Blood flow to the kidney is kept constant by the process of autoregulation. Although many details of renal autoregulation remain controversial, investigations in animals and humans have established that renal autoregulation is critical to maintenance of extracellular fluid volume and systemic blood pressure. Impaired renal autoregulation has been observed in many pathological conditions, including hypertension, chronic and acute renal failure (ARF).
The endothelium is now recognised as a large and complex endocrine organ, with many important physiological functions controlled through the generation of a number of vasoactive factors. Renal endothelial function directly influences autoregulation through nitric oxide (NO)-dependent and NO-independent mechanisms. Although changes to the L-arginine-NO pathway have been observed in hypertension and in ischaemia-reperfiision injury, endothelial dysfunction has been poorly characterised in the kidney.
This study was designed to develop a simple in vitro experimental model for studying the role of endothelium in the intact kidney based on the isolated perfused rat kidney (IPRK). Once developed, the model was first used to examine the interaction between angiotensin II (Ang II) and NO in control of renal autoregulation under physiological conditions and then in animal models where endothelial dysfunction was likely to be present, namely in salt-sensitive hypertension utilising the deoxycorticosterone acetate (DOCA)-salt rat model and in ischaemic ARF.
In Chapter 1, this review of the literature presents a brief review on renal function, autoregulation and of possible mediators and modulators of renal autoregulation and endothelial function. General methods including the basic IPRK model are described in Chapter 2. Chapter 3 describes the development of the IPRK as a model for investigation of renal autoregulation and methods for quantifying endothelial function in the intact kidney. These studies showed that the IPRK autoregulated well when Ang II was present. The endothelium-dependent vasodilator, methacholine (MCh), antagonised Ang II-facilitated autoregulation. The methods and results were reproducible and the model could be used to study the roles of endothelium-derived vasoactive factors in renal autoregulation.
The interaction between NO and Ang II in renal autoregulation is explored in Chapter 4. The results from this chapter suggested that excess NO impaired autoregulation under baseline conditions in this model and that endogenous and exogenous NO, vasodilator prostaglandins and endothelium-derived hyperpolarizing factor (EDHF) activity all antagonised Ang II-facilitated autoregulation. Facilitation of autoregulation by Ang II was blocked by inhibition of tubuloglomerular feedback (TGF) by frusemide, the AT1 antagonist Losartan, and the superoxide scavenger Tempol. These results suggested that the actions of Ang II were mediated by an AT1 linked TGF mechanism through depletion of NO, probably by stimulating superoxide generation.
In Chapter 5, the mechanisms of impaired endothelial function and renal autoregulation in the salt-sensitive hypertensive rat model induced by DOCA-salt treatment are investigated. NO production continued in DOCA-salt kidneys and antagonized autoregulation, but was shielded from Ang Il-mediated reduction. Increasing NO production by chronic L-arginine supplementation reversed the raised autoregulatory threshold and restored Ang II-facilitation of autoregulation, but this was not antagonised by MCh. This study illustrated that impaired renal endothelial function in this model involved reduced activities of both NO and EDHF, while L-arginine supplementation partially reversed NO depletion, reduced EDHF activity appears to be irreversible.

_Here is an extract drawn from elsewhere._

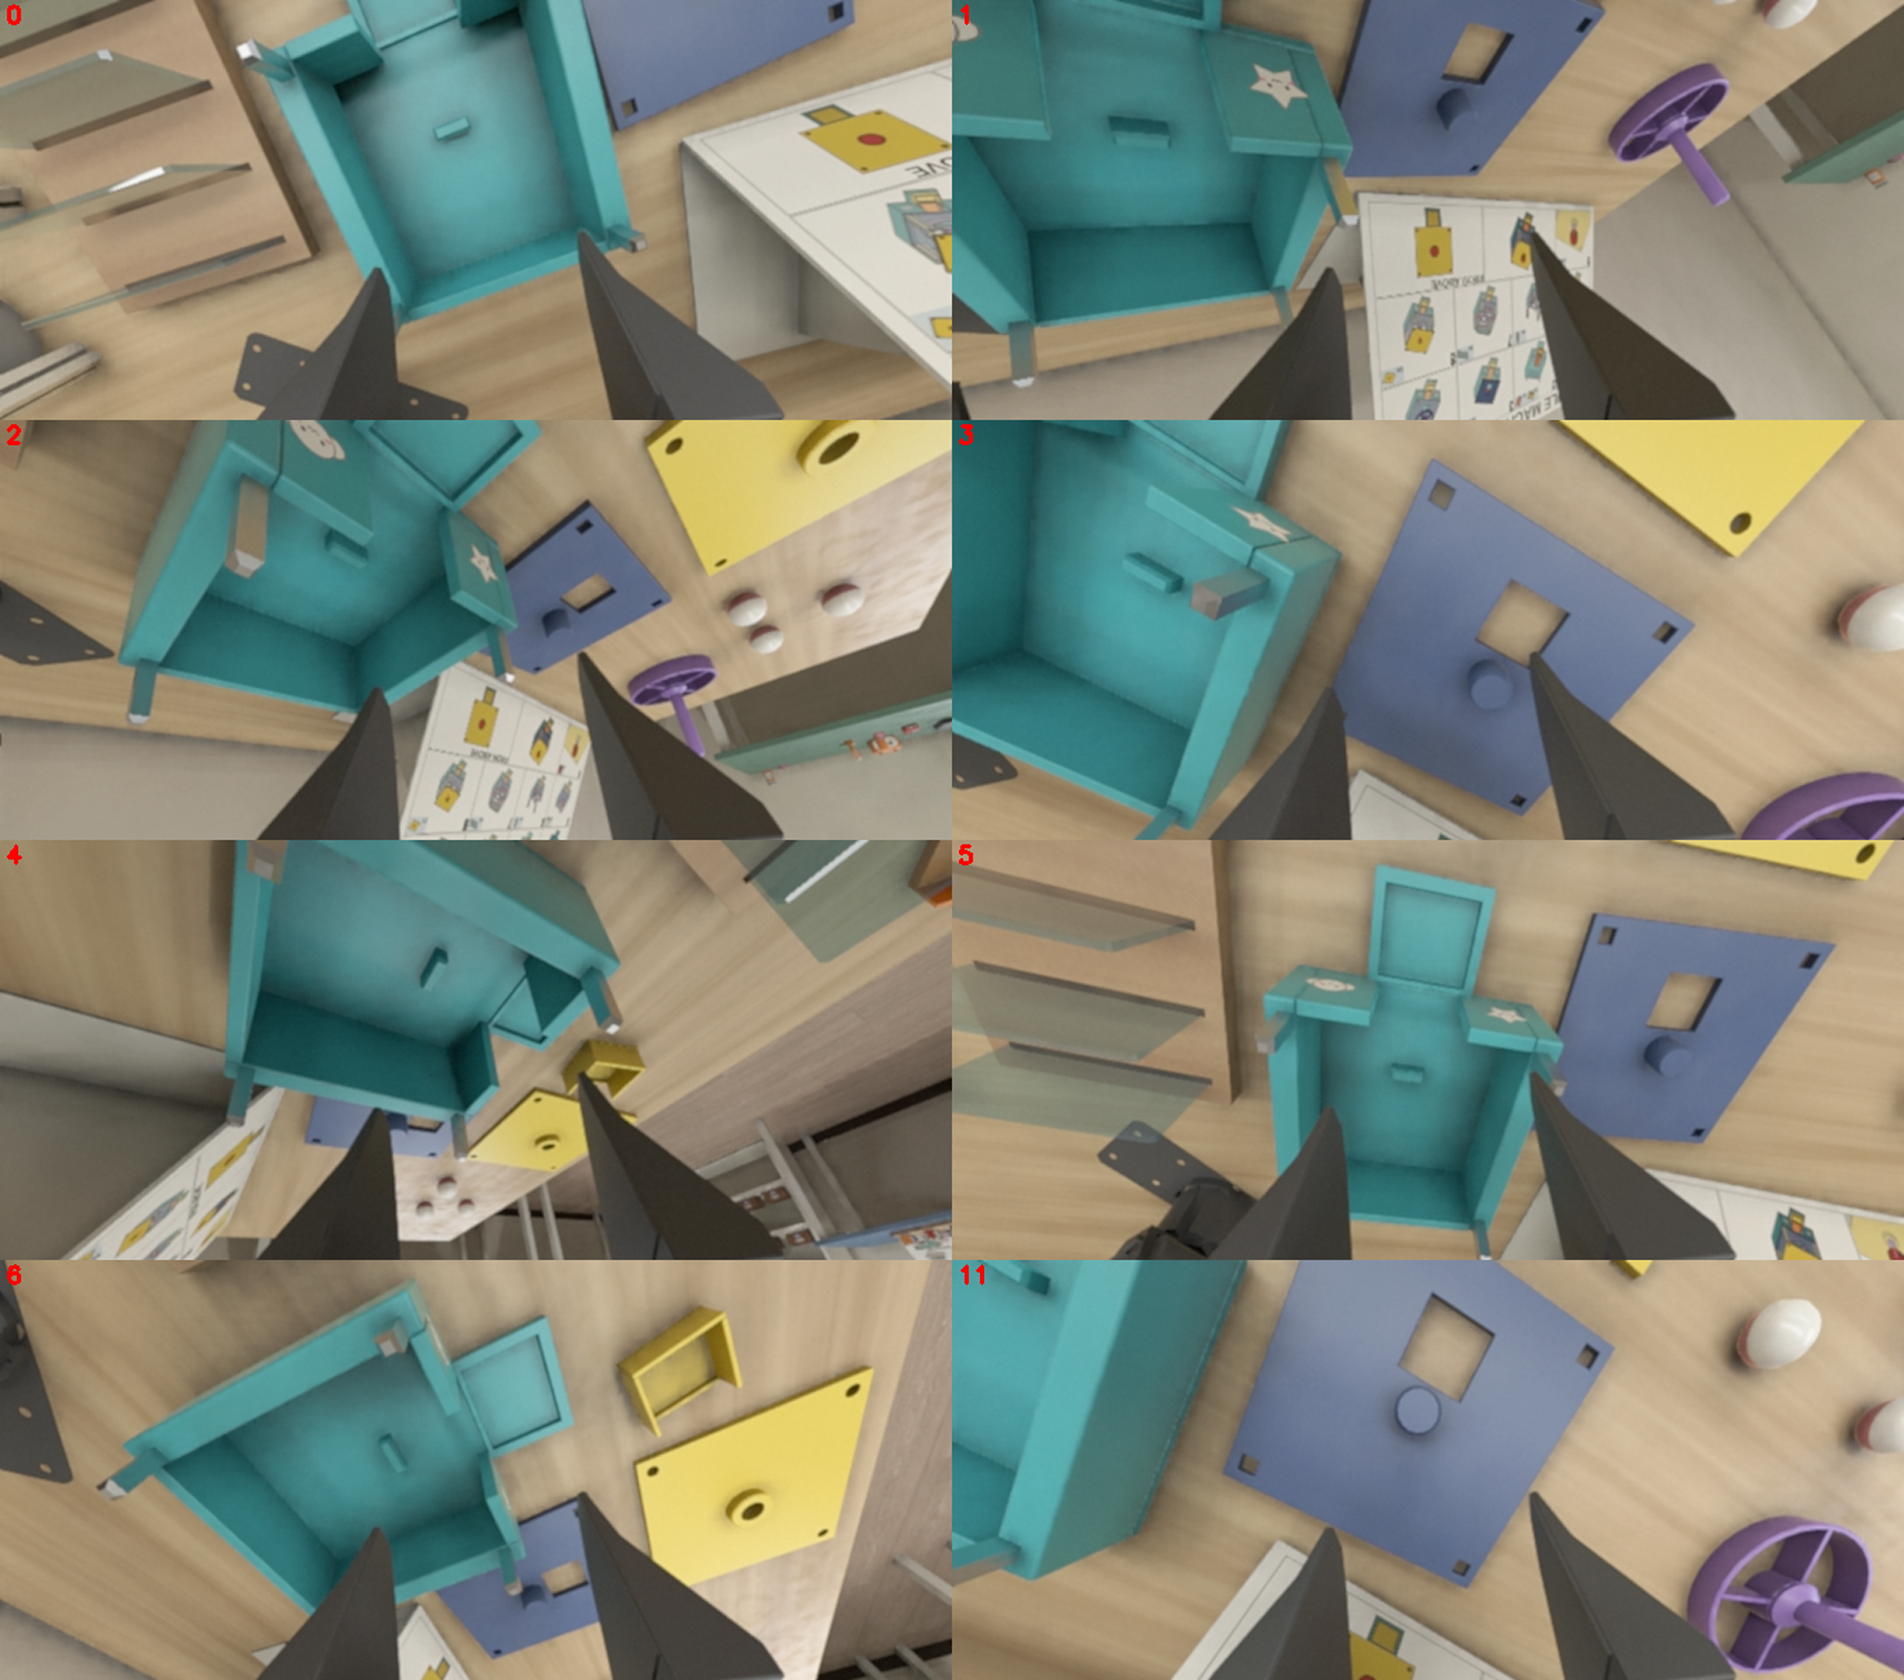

In Chapter 6, the role of endothelium is explored in kidneys subjected to ARF induced by varying periods of ischaemia followed by 24 hours reperfusion. The maximal vascular responses to both Ang II and MCh were unchanged, but the EC50 of Ang II and MCh were increased in kidneys treated with 60 minutes bilateral ischaemia, demonstrating endothelial dysfunction. Renal autoregulation was impaired by the overproduction of NO due to prolonged ischaemia, but continued to be facilitated by Ang II at a higher dose and was enhanced by NOS inhibition. TGF was still preserved 24 hours after 60 minutes ischaemia.
These studies demonstrate that the IPRK is a useful model for the in vitro study of endothelial function and renal autoregulation, allowing detailed investigation of the interactions between Ang II and endothelium-derived autacoids. The project provides novel insights into the underlying mechanisms leading to endothelial dysfunction and impaired renal autoregulation in hypertensive and ARF rat kidneys.